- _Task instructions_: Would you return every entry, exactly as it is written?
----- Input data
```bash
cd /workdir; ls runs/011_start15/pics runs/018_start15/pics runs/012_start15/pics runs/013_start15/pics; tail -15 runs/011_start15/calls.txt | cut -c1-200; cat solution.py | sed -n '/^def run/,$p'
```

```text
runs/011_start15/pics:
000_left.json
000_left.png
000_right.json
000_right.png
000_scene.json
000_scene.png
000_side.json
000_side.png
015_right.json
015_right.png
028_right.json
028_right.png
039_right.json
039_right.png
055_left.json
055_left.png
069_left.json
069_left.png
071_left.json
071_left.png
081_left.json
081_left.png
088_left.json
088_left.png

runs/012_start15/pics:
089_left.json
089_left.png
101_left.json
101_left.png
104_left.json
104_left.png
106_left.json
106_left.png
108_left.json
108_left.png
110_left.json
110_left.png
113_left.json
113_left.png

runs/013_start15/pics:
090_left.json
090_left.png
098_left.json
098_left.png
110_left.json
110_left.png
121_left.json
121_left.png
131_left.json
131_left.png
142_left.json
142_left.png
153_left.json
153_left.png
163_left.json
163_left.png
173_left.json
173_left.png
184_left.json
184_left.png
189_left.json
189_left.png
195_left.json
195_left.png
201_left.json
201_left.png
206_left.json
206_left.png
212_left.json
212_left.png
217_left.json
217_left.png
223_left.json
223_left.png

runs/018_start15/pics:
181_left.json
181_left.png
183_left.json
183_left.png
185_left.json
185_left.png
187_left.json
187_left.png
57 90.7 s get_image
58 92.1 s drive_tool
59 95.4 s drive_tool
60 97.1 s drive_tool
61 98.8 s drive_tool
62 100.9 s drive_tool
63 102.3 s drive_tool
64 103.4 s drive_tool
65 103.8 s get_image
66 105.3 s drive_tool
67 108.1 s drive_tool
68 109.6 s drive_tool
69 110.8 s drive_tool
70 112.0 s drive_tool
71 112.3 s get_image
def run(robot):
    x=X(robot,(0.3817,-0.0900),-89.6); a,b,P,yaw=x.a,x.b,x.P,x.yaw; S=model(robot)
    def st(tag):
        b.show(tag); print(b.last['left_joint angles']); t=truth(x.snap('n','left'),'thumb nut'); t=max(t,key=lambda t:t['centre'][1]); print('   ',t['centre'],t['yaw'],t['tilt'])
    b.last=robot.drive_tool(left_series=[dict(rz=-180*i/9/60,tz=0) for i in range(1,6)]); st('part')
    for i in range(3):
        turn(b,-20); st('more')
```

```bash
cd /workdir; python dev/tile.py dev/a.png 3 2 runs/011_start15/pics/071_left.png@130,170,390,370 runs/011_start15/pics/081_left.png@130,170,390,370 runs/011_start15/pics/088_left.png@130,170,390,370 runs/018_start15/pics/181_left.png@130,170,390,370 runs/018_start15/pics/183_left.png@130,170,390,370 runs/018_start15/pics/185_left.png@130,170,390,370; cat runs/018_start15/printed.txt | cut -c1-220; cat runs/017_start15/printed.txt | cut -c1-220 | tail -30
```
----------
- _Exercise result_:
```bash
cd /workdir; ls runs/011_start15/pics runs/018_start15/pics runs/012_start15/pics runs/013_start15/pics; tail -15 runs/011_start15/calls.txt | cut -c1-200; cat solution.py | sed -n '/^def run/,$p'
```

```text
runs/011_start15/pics:
000_left.json
000_left.png
000_right.json
000_right.png
000_scene.json
000_scene.png
000_side.json
000_side.png
015_right.json
015_right.png
028_right.json
028_right.png
039_right.json
039_right.png
055_left.json
055_left.png
069_left.json
069_left.png
071_left.json
071_left.png
081_left.json
081_left.png
088_left.json
088_left.png

runs/012_start15/pics:
089_left.json
089_left.png
101_left.json
101_left.png
104_left.json
104_left.png
106_left.json
106_left.png
108_left.json
108_left.png
110_left.json
110_left.png
113_left.json
113_left.png

runs/013_start15/pics:
090_left.json
090_left.png
098_left.json
098_left.png
110_left.json
110_left.png
121_left.json
121_left.png
131_left.json
131_left.png
142_left.json
142_left.png
153_left.json
153_left.png
163_left.json
163_left.png
173_left.json
173_left.png
184_left.json
184_left.png
189_left.json
189_left.png
195_left.json
195_left.png
201_left.json
201_left.png
206_left.json
206_left.png
212_left.json
212_left.png
217_left.json
217_left.png
223_left.json
223_left.png

runs/018_start15/pics:
181_left.json
181_left.png
183_left.json
183_left.png
185_left.json
185_left.png
187_left.json
187_left.png
57 90.7 s get_image
58 92.1 s drive_tool
59 95.4 s drive_tool
60 97.1 s drive_tool
61 98.8 s drive_tool
62 100.9 s drive_tool
63 102.3 s drive_tool
64 103.4 s drive_tool
65 103.8 s get_image
66 105.3 s drive_tool
67 108.1 s drive_tool
68 109.6 s drive_tool
69 110.8 s drive_tool
70 112.0 s drive_tool
71 112.3 s get_image
def run(robot):
    x=X(robot,(0.3817,-0.0900),-89.6); a,b,P,yaw=x.a,x.b,x.P,x.yaw; S=model(robot)
    def st(tag):
        b.show(tag); print(b.last['left_joint angles']); t=truth(x.snap('n','left'),'thumb nut'); t=max(t,key=lambda t:t['centre'][1]); print('   ',t['centre'],t['yaw'],t['tilt'])
    b.last=robot.drive_tool(left_series=[dict(rz=-180*i/9/60,tz=0) for i in range(1,6)]); st('part')
    for i in range(3):
        turn(b,-20); st('more')
```

```bash
cd /workdir; python dev/tile.py dev/a.png 3 2 runs/011_start15/pics/071_left.png@130,170,390,370 runs/011_start15/pics/081_left.png@130,170,390,370 runs/011_start15/pics/088_left.png@130,170,390,370 runs/018_start15/pics/181_left.png@130,170,390,370 runs/018_start15/pics/183_left.png@130,170,390,370 runs/018_start15/pics/185_left.png@130,170,390,370; cat runs/018_start15/printed.txt | cut -c1-220; cat runs/017_start15/printed.txt | cut -c1-220 | tail -30
```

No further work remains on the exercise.